4月は入学・入職の方が新しい場所で新しく覚えることも多く忙しい時期ですが、そんな時期に私たち放射線技師の全国で最も大きい学会が開催されます。参加者は放射線技師、放射線科医師、医学物理士の合同開催のため、かなりの人数が毎年参加しています。場所は横浜国際会議場(パシフィコ横浜)で、大きなイベントが多々開催されているので行ったことがある方も多いかもしれません。
この学会期間中に併せてITEM(国際医用画像総合展)も開催され、放射線機器やその他医療機器の最新機器の展示も行われています。こちらの機器展だけ参加する方も多く、臨床検査技師、看護師など多職種の方が参加しています。今回はこの機器展示についての様子と最新の技術について少しだけお伝えしたいと思います。
※ITEM会場内無断撮影禁止の掲示がありましたので、各機器の写真等は機器メーカーの許可を得て撮影しております。

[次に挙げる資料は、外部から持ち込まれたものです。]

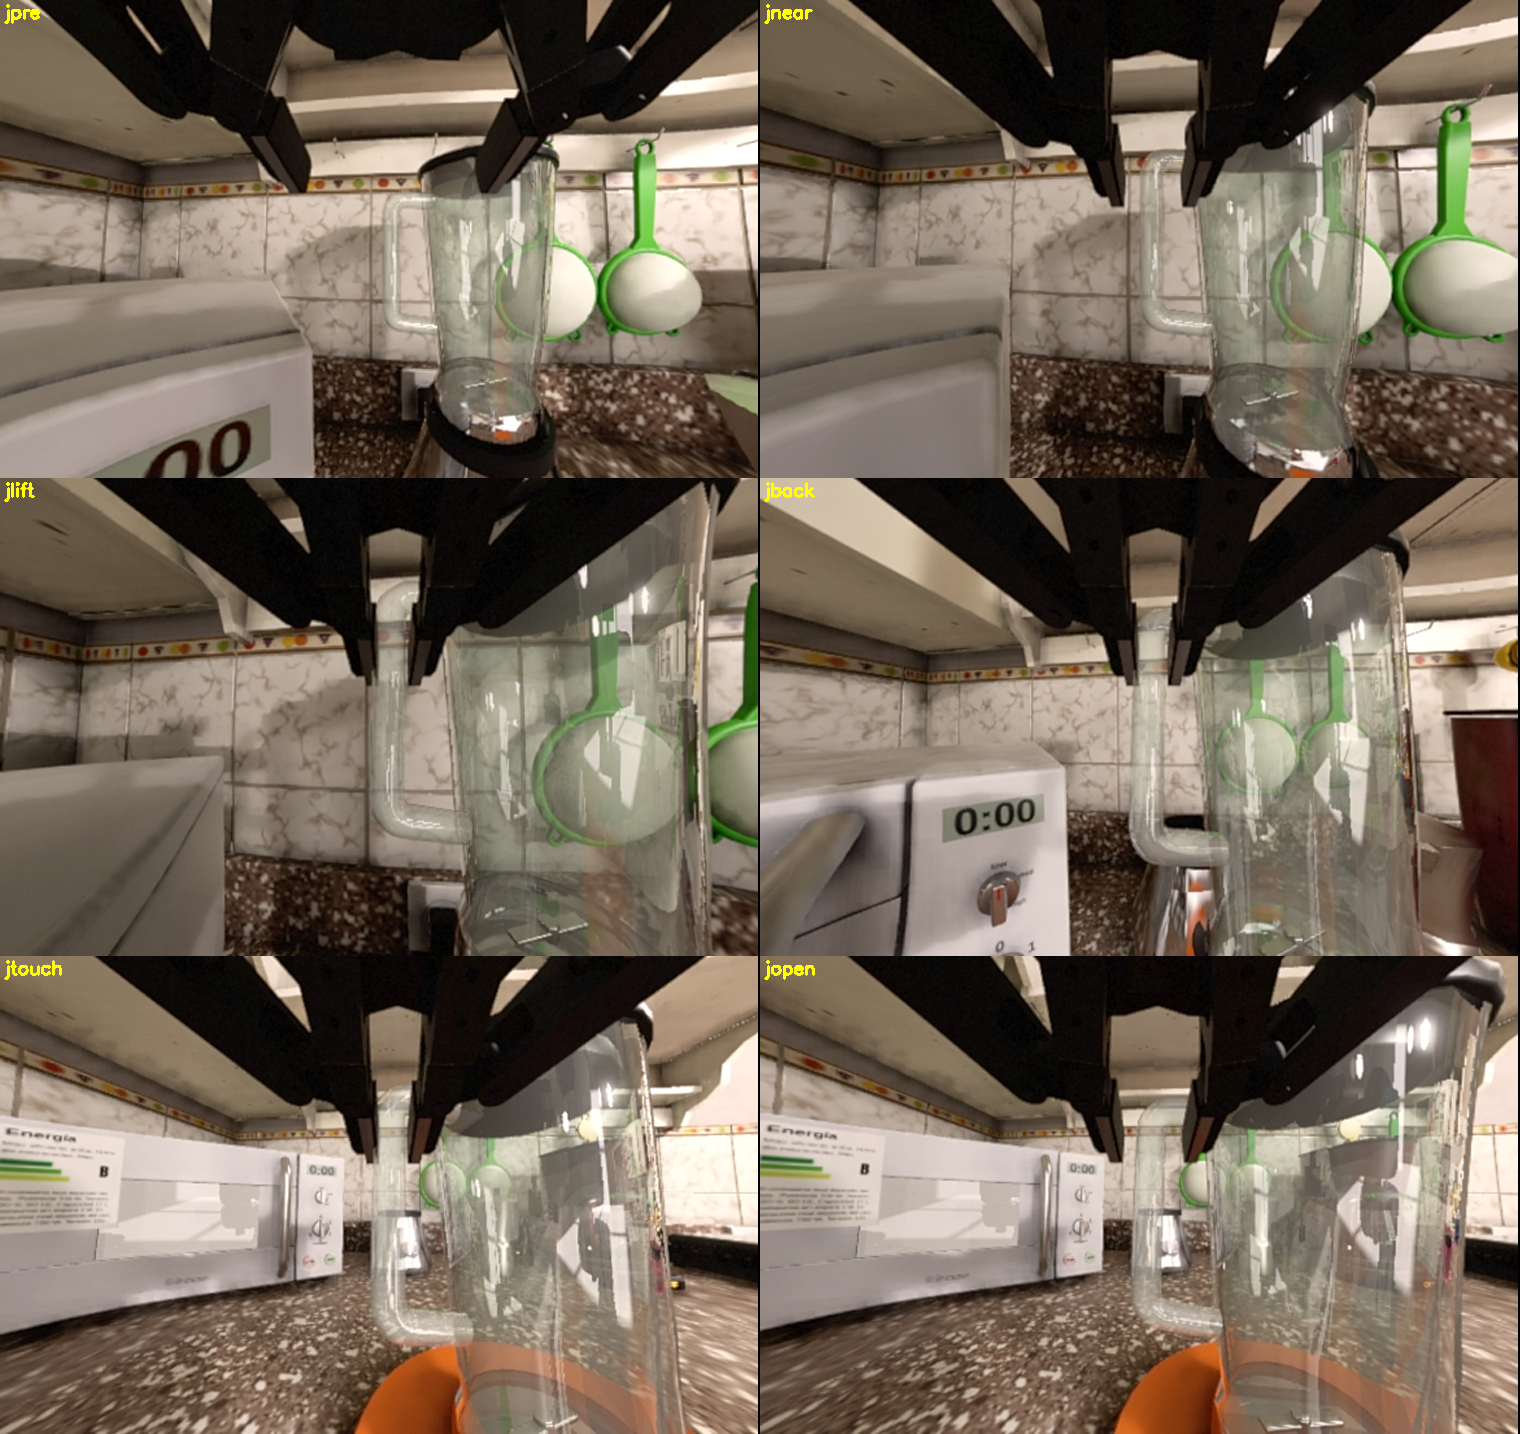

会場内は一般撮影、CT、MRIはもちろんその他X線撮影装置や防護衣、測定機器など様々なメーカーさんが出展されていました。デモ機ではありますが実際に機器を操作したり、動かしたりできるため放射線技師のみならず、実際に血管撮影や放射線治療を行う放射線科医師も操作体験していました。
機器関係は携帯電話のように毎年新しいものが開発され、より便利に、より被ばくが少なく患者さんに優しいものが販売されますが、非常に高価な医療機器ばかりでなかなか買い替えが難しい状況です。
CTは現在某メーカーから『立位』で撮影できるものが販売されていましたが、今年は立位と仰臥位(普段通りのCT)が同一機械で検査できるものが発表されていました。
丸い部分(管球と検出器がある撮影部分)が縦・横に動き印象的で目を引きました。
整形外科領域では立位撮影が主流になってきており、いつか当院でもお目にかかれる日が来るかも・・・
次にMRIですが、1.5テスラ以上の高磁場MRIは液体ヘリウムを使って冷却しながらでないと検査ができませんでしたが、昨年からこのヘリウムを使用せず検査ができるMRIが発売され話題となっていましたが、今年もこの機器の展示がありました。
MRI検査時に使用するコイル(画像を撮るのに必要な道具)も閉所恐怖症の方への配慮が進んでおり、ふかふかのクッションみたいなタイプも出ており、苦痛の軽減も考えられていました。検査時間の短縮もかなり進んでおり、頭部検査であれば、当院のMRIでは30分程度必要ですが、10分程で検査可能だそうです。

〈立位・仰臥位併用可能CT機器〉

〈高磁場MRI機器〉

〈高磁場MRI用コイル〉

〈血管撮影装置(当院メーカーの最新機器)〉
放射線分野においても近年話題の『AI』が多々使用されており、AIによる自動画質改善(息止め不良など)、操作者の操作の簡便化、音声認識による操作など便利になる一方、放射線技師としてのスキルが徐々に不要となっている気もしました。何れは自分自身でこういった検査をする時代が来るかもしれません。
もし、こういった医療機器に興味がある方がいたら次回は来年になりますがまた4月に開催されるので、少し遠方ですが、ぜひ足を運んでみてください。


〈早朝の新幹線より〉
1枚目)西明石駅は晴れていましたが、2枚目)静岡・神奈川(横浜)は曇っていました。